Under the 3rd Circuit’s ruling, however, the usual Fourth Amendment protections do not apply. Why? Because under the Insular Cases, the U.S. Virgin Islands is an unincorporated territory, and Congress has created a fictional “border” between the territory and the mainland United States. So no warrant is needed—no matter how easy it would be to obtain—and no probable cause required. This conflicts with the Supreme Court’s long-standing border-search exception to the Fourth Amendment, which reserves this kind of warrantless search for items entering the United States across a truly international border, not a domestic one.
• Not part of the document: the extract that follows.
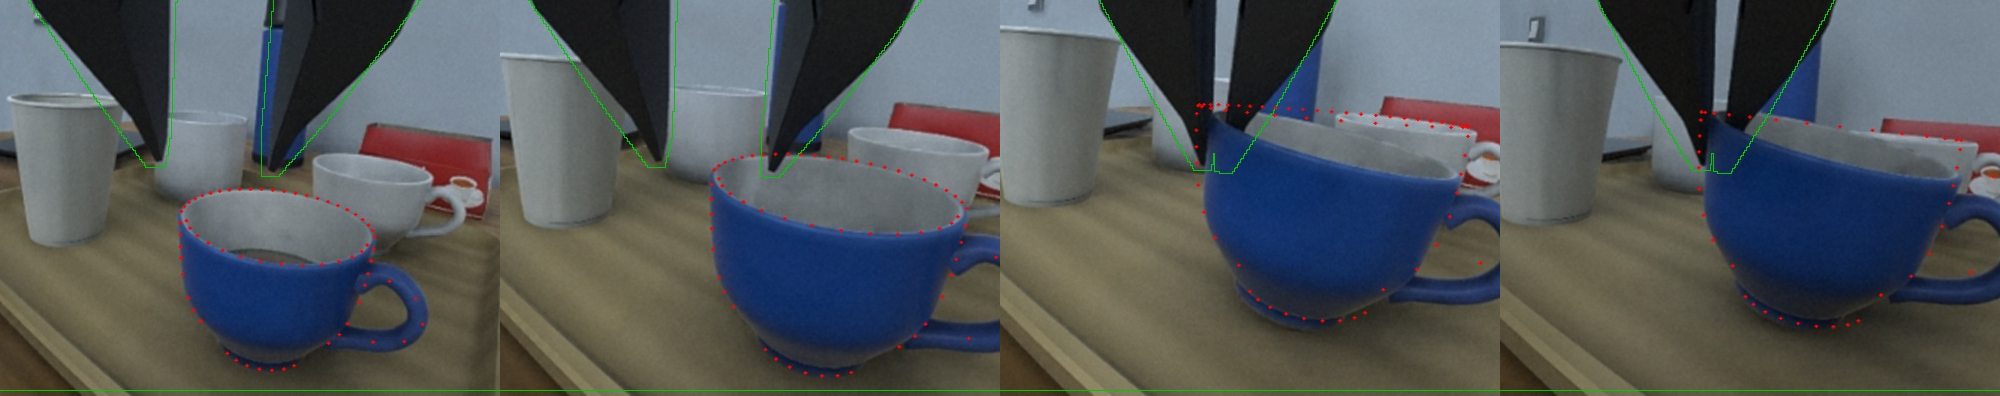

The Insular Cases are also front and center in another case, Fitisemanu v. United States, as the U.S. Court of Appeals for the 10th Circuit considers the federal government’s appeal of a historic decision by a Utah district court applying the citizenship clause of the Fourteenth Amendment to strike down a discriminatory federal statute that labels people born in American Samoa as “nationals, but not citizens, of the United States.” (American Samoa has been a U.S. territory since 1900 and has the highest rate of enlistment in the U.S. armed forces of any state or territory.) Lead plaintiff John Fitisemanu, born in American Samoa, has been a taxpaying, passport-holding resident of Utah for more than 20 years. But unless his case is resolved in the coming months, he will not be able to vote in November because the federal government unconstitutionally denies he is a citizen. The Insular Cases came into play because the U.S. Department of Justice is relying on them to make a particularly offensive argument: that people born in U.S. territories do not even have a constitutional right to citizenship. (Residents of Puerto Rico, the U.S. Virgin Islands, Guam, and the Northern Mariana Islands are recognized as birthright citizens by the federal government, but only based on congressional statute.)
The 10th Circuit will have to decide whether to affirm the district court’s narrow reading of the Insular Cases or follow a dangerously expansive reading of the Insular Cases adopted by the U.S. Court of Appeals for the District of Columbia in a previous case, Tuaua v. United States. In Tuaua, the D.C. Circuit squarely relied on the Insular Cases to deny “the existence of a fundamental right to citizenship for persons born in the United States’ unincorporated territories.” The D.C. Circuit’s far-reaching reasoning calls into question the existence of many other constitutional rights in the territories, from marriage equality to the right to bear arms to freedom of speech and more. (Disclosure: One of us served as counsel for the plaintiffs in Fitisemanu and Tuaua.)
These are but two recent cases demonstrating the real-world consequences resulting from the Supreme Court’s continued refusal to overrule the Insular Cases. Given the court’s inaction today, we can expect some lower courts to continue eroding the enjoyment of constitutional rights in the territories. The Supreme Court missed a ripe opportunity to turn the page on the Insular Cases and extend the principle of equal justice under law to residents of U.S. territories. It is long past time to recognize that the Constitution protects all Americans equally, wherever they live.
Update, June 2, 2020: This article has been updated to note that one of the authors filed an amicus brief urging the reversal of the Insular Cases.